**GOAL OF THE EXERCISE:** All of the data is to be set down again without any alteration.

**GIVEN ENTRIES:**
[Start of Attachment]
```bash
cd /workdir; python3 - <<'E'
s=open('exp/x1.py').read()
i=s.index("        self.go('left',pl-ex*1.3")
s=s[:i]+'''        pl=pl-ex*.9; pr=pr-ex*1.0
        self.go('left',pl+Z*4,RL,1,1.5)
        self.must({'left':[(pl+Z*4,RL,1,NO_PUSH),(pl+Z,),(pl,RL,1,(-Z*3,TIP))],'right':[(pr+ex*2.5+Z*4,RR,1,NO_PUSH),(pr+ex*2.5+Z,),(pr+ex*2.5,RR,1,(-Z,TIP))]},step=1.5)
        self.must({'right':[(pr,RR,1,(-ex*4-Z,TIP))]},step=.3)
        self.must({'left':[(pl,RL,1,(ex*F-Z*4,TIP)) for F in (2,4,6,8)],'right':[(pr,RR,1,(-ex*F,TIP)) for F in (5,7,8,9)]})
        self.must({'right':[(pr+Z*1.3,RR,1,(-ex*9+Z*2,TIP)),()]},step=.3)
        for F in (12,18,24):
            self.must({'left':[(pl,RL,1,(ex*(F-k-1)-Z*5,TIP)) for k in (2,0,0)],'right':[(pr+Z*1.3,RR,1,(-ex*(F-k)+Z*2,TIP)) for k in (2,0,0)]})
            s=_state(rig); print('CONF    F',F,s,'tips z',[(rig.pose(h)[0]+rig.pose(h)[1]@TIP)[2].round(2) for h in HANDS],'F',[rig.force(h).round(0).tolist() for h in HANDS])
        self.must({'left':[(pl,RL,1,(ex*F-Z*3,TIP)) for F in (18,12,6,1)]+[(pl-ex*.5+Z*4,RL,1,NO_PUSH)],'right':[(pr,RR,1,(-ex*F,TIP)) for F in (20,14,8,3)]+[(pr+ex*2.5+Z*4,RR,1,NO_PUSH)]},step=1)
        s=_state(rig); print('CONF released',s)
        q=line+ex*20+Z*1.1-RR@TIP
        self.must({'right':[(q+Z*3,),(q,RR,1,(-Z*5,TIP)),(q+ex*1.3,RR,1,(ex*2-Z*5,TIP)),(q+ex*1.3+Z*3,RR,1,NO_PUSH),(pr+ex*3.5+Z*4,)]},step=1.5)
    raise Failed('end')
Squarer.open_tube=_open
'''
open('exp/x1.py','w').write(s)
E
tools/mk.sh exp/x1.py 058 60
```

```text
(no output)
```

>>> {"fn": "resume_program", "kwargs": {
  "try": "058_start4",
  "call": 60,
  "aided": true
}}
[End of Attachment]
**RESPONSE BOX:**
```bash
cd /workdir; python3 - <<'E'
s=open('exp/x1.py').read()
i=s.index("        self.go('left',pl-ex*1.3")
s=s[:i]+'''        pl=pl-ex*.9; pr=pr-ex*1.0
        self.go('left',pl+Z*4,RL,1,1.5)
        self.must({'left':[(pl+Z*4,RL,1,NO_PUSH),(pl+Z,),(pl,RL,1,(-Z*3,TIP))],'right':[(pr+ex*2.5+Z*4,RR,1,NO_PUSH),(pr+ex*2.5+Z,),(pr+ex*2.5,RR,1,(-Z,TIP))]},step=1.5)
        self.must({'right':[(pr,RR,1,(-ex*4-Z,TIP))]},step=.3)
        self.must({'left':[(pl,RL,1,(ex*F-Z*4,TIP)) for F in (2,4,6,8)],'right':[(pr,RR,1,(-ex*F,TIP)) for F in (5,7,8,9)]})
        self.must({'right':[(pr+Z*1.3,RR,1,(-ex*9+Z*2,TIP)),()]},step=.3)
        for F in (12,18,24):
            self.must({'left':[(pl,RL,1,(ex*(F-k-1)-Z*5,TIP)) for k in (2,0,0)],'right':[(pr+Z*1.3,RR,1,(-ex*(F-k)+Z*2,TIP)) for k in (2,0,0)]})
            s=_state(rig); print('CONF    F',F,s,'tips z',[(rig.pose(h)[0]+rig.pose(h)[1]@TIP)[2].round(2) for h in HANDS],'F',[rig.force(h).round(0).tolist() for h in HANDS])
        self.must({'left':[(pl,RL,1,(ex*F-Z*3,TIP)) for F in (18,12,6,1)]+[(pl-ex*.5+Z*4,RL,1,NO_PUSH)],'right':[(pr,RR,1,(-ex*F,TIP)) for F in (20,14,8,3)]+[(pr+ex*2.5+Z*4,RR,1,NO_PUSH)]},step=1)
        s=_state(rig); print('CONF released',s)
        q=line+ex*20+Z*1.1-RR@TIP
        self.must({'right':[(q+Z*3,),(q,RR,1,(-Z*5,TIP)),(q+ex*1.3,RR,1,(ex*2-Z*5,TIP)),(q+ex*1.3+Z*3,RR,1,NO_PUSH),(pr+ex*3.5+Z*4,)]},step=1.5)
    raise Failed('end')
Squarer.open_tube=_open
'''
open('exp/x1.py','w').write(s)
E
tools/mk.sh exp/x1.py 058 60
```

```text
(no output)
```

>>> {"fn": "resume_program", "kwargs": {
  "try": "058_start4",
  "call": 60,
  "aided": true
}}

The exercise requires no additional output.